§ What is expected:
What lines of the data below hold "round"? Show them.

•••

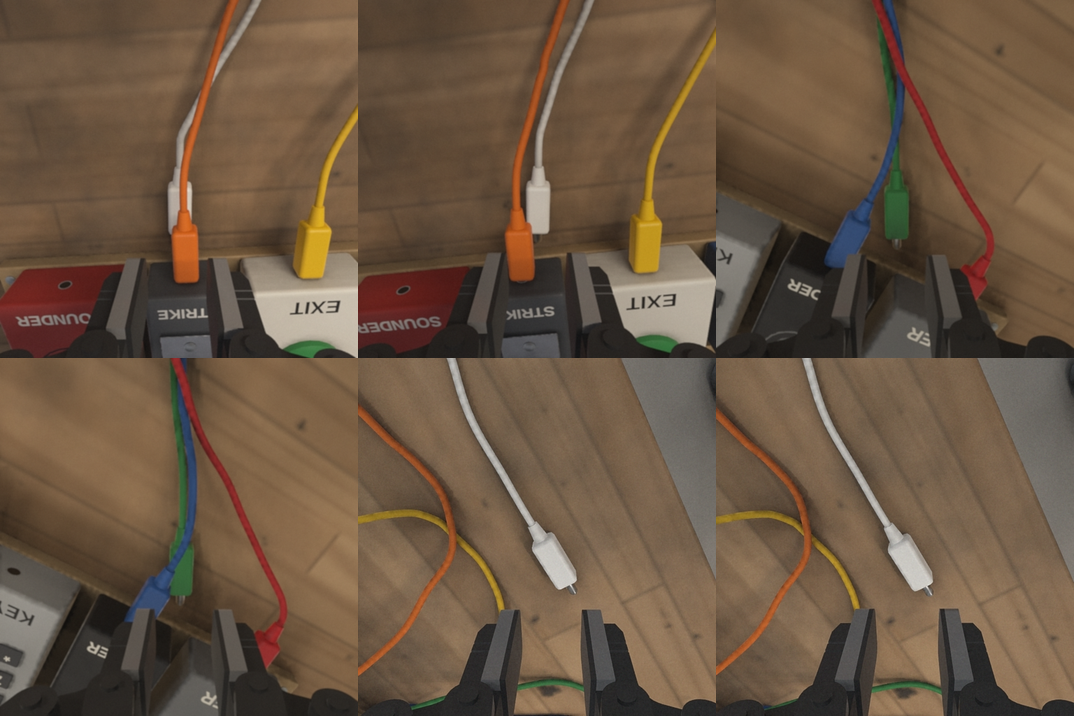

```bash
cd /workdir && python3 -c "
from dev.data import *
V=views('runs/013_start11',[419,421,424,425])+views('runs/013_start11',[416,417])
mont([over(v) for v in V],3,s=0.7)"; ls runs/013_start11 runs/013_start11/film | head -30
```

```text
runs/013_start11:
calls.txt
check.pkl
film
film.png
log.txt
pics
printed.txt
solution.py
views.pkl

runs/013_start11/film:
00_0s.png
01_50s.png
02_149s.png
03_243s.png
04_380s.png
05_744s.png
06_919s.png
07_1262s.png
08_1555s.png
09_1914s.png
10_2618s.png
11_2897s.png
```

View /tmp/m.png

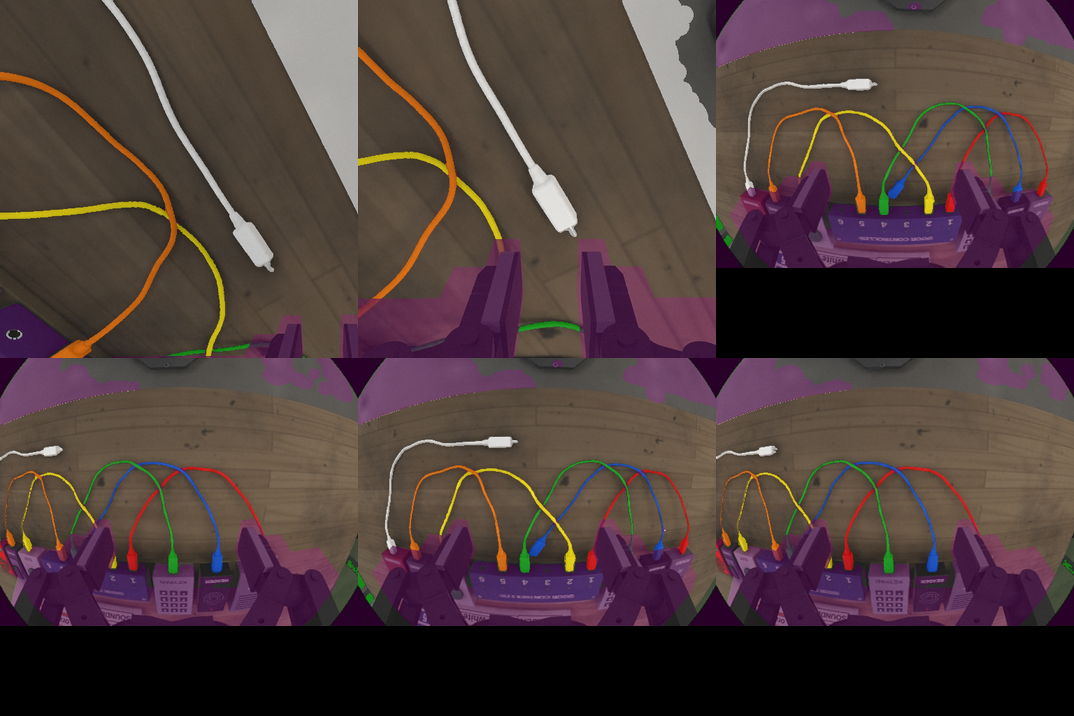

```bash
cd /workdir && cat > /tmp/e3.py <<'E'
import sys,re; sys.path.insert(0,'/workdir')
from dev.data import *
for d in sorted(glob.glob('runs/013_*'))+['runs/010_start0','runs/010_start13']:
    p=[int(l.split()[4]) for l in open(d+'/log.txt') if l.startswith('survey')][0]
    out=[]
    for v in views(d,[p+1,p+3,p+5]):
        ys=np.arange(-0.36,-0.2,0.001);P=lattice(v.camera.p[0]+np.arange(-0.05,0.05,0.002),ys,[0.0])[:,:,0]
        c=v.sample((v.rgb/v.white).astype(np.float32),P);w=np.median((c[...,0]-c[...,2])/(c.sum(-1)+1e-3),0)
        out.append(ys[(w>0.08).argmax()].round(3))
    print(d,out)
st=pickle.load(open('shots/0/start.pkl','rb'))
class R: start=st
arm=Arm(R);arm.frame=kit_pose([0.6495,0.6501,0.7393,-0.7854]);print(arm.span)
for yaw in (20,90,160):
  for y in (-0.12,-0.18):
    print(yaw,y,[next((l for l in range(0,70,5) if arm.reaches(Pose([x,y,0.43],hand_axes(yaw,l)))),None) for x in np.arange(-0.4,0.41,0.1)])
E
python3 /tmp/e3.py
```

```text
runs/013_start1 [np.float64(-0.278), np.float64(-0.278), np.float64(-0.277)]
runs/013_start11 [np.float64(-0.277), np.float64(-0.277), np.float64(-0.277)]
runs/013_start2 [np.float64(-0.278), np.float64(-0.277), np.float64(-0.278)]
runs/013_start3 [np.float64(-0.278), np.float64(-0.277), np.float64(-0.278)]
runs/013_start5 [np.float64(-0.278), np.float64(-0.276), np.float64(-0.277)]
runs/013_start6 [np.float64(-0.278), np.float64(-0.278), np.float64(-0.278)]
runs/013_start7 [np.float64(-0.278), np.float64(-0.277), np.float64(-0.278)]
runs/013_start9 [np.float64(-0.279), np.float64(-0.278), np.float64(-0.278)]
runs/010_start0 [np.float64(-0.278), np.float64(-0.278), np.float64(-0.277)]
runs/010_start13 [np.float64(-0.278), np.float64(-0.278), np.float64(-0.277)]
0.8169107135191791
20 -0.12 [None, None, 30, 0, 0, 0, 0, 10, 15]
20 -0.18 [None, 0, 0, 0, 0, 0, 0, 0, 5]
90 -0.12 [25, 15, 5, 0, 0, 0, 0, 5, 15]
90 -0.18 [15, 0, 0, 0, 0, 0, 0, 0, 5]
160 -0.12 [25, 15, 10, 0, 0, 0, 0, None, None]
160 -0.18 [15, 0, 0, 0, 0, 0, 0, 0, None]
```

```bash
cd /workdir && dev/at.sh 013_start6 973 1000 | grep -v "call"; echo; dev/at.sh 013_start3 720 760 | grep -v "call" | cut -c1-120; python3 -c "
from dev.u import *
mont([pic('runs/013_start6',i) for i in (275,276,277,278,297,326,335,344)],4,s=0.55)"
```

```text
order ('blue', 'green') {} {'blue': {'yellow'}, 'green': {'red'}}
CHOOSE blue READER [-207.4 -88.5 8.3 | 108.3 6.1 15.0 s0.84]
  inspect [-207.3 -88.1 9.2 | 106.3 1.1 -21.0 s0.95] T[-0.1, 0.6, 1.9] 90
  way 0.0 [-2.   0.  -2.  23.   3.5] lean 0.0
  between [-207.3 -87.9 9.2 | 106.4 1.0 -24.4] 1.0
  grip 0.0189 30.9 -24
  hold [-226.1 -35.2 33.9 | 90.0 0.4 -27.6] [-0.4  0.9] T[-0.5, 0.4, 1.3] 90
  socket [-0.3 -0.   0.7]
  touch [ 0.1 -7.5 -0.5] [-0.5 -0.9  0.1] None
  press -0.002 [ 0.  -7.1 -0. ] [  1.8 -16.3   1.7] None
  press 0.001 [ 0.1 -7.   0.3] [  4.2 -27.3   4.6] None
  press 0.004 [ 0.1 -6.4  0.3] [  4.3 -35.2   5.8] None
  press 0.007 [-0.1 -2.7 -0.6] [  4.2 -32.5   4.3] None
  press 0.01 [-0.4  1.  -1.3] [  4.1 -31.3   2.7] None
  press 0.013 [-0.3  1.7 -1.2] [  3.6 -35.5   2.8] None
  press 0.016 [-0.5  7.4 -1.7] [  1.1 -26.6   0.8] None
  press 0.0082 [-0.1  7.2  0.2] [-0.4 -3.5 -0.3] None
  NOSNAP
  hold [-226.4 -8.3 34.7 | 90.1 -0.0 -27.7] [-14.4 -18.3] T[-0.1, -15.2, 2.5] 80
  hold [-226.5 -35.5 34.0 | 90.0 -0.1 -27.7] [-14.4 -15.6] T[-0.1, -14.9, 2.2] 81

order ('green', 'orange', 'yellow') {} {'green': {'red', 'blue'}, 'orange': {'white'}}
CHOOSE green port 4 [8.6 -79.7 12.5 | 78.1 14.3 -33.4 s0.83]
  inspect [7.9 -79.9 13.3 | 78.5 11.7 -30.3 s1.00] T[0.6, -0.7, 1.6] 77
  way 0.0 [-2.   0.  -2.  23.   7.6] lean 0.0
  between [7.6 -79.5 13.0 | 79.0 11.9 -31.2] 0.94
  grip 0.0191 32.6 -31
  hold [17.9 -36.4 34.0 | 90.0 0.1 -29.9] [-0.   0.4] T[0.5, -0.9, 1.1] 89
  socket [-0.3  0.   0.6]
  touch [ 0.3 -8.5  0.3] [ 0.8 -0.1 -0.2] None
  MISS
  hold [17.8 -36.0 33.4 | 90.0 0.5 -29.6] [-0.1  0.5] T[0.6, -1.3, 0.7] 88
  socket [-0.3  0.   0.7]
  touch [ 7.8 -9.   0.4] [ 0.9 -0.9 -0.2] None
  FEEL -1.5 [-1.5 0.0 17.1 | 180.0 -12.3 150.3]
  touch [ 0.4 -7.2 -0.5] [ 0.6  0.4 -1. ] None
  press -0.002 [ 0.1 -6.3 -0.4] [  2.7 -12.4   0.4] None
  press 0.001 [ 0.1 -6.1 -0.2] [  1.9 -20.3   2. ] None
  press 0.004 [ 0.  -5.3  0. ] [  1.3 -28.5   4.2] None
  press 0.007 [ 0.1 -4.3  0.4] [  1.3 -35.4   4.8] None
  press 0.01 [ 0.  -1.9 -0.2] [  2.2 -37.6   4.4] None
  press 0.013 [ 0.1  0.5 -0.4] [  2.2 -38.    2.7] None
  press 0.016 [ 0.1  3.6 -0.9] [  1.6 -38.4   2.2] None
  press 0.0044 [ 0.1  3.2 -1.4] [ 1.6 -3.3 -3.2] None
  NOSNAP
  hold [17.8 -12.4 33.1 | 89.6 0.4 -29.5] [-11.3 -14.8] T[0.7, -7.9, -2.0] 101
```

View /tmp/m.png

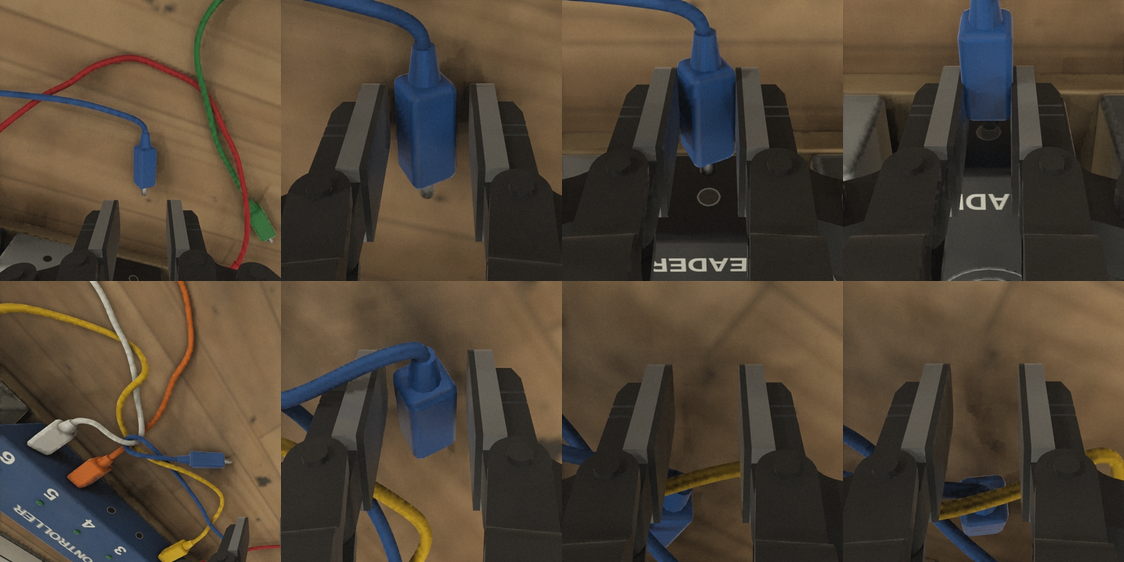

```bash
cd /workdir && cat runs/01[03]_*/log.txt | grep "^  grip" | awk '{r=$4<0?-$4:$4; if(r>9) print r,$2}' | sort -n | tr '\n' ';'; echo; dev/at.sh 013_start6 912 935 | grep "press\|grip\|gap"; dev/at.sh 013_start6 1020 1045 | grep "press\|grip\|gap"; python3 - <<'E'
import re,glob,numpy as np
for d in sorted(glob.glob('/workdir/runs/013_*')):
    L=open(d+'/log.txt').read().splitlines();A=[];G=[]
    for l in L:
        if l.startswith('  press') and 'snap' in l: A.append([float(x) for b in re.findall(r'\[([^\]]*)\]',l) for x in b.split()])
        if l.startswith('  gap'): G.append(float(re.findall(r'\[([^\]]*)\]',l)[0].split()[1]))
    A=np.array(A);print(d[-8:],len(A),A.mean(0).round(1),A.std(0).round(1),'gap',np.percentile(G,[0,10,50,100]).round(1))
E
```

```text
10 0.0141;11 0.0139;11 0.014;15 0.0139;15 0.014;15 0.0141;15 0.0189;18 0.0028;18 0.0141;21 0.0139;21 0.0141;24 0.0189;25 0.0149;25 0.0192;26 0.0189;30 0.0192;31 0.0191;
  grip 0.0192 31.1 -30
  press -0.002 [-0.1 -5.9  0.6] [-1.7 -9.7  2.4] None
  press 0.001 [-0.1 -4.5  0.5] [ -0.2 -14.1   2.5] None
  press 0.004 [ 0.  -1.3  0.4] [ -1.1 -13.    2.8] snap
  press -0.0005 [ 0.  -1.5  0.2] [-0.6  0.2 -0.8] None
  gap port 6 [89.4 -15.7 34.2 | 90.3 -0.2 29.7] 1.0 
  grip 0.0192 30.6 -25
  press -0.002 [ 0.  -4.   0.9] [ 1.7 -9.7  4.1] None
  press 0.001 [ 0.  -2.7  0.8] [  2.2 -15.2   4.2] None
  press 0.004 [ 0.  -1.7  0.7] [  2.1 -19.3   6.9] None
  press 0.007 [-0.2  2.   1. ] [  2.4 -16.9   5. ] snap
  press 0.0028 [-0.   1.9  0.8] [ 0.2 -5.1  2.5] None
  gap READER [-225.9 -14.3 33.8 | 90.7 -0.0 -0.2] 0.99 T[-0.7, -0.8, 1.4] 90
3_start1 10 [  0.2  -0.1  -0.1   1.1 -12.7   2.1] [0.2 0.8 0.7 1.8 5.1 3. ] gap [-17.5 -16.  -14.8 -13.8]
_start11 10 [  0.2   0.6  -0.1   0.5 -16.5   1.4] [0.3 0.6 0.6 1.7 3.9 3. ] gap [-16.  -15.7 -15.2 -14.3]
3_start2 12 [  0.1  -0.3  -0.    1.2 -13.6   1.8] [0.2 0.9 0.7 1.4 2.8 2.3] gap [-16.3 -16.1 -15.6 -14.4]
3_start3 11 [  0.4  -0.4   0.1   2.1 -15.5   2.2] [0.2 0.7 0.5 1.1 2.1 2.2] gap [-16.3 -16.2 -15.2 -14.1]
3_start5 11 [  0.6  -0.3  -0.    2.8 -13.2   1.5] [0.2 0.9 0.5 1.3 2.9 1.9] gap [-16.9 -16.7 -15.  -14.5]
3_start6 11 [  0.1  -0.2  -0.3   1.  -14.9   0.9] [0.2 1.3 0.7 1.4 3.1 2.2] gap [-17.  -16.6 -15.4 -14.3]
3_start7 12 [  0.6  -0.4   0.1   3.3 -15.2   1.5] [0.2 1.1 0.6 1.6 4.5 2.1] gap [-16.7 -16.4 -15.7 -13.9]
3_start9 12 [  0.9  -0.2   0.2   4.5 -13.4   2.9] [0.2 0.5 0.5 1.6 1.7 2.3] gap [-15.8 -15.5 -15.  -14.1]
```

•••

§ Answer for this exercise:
        out.append(ys[(w>0.08).argmax()].round(3))
    A=np.array(A);print(d[-8:],len(A),A.mean(0).round(1),A.std(0).round(1),'gap',np.percentile(G,[0,10,50,100]).round(1))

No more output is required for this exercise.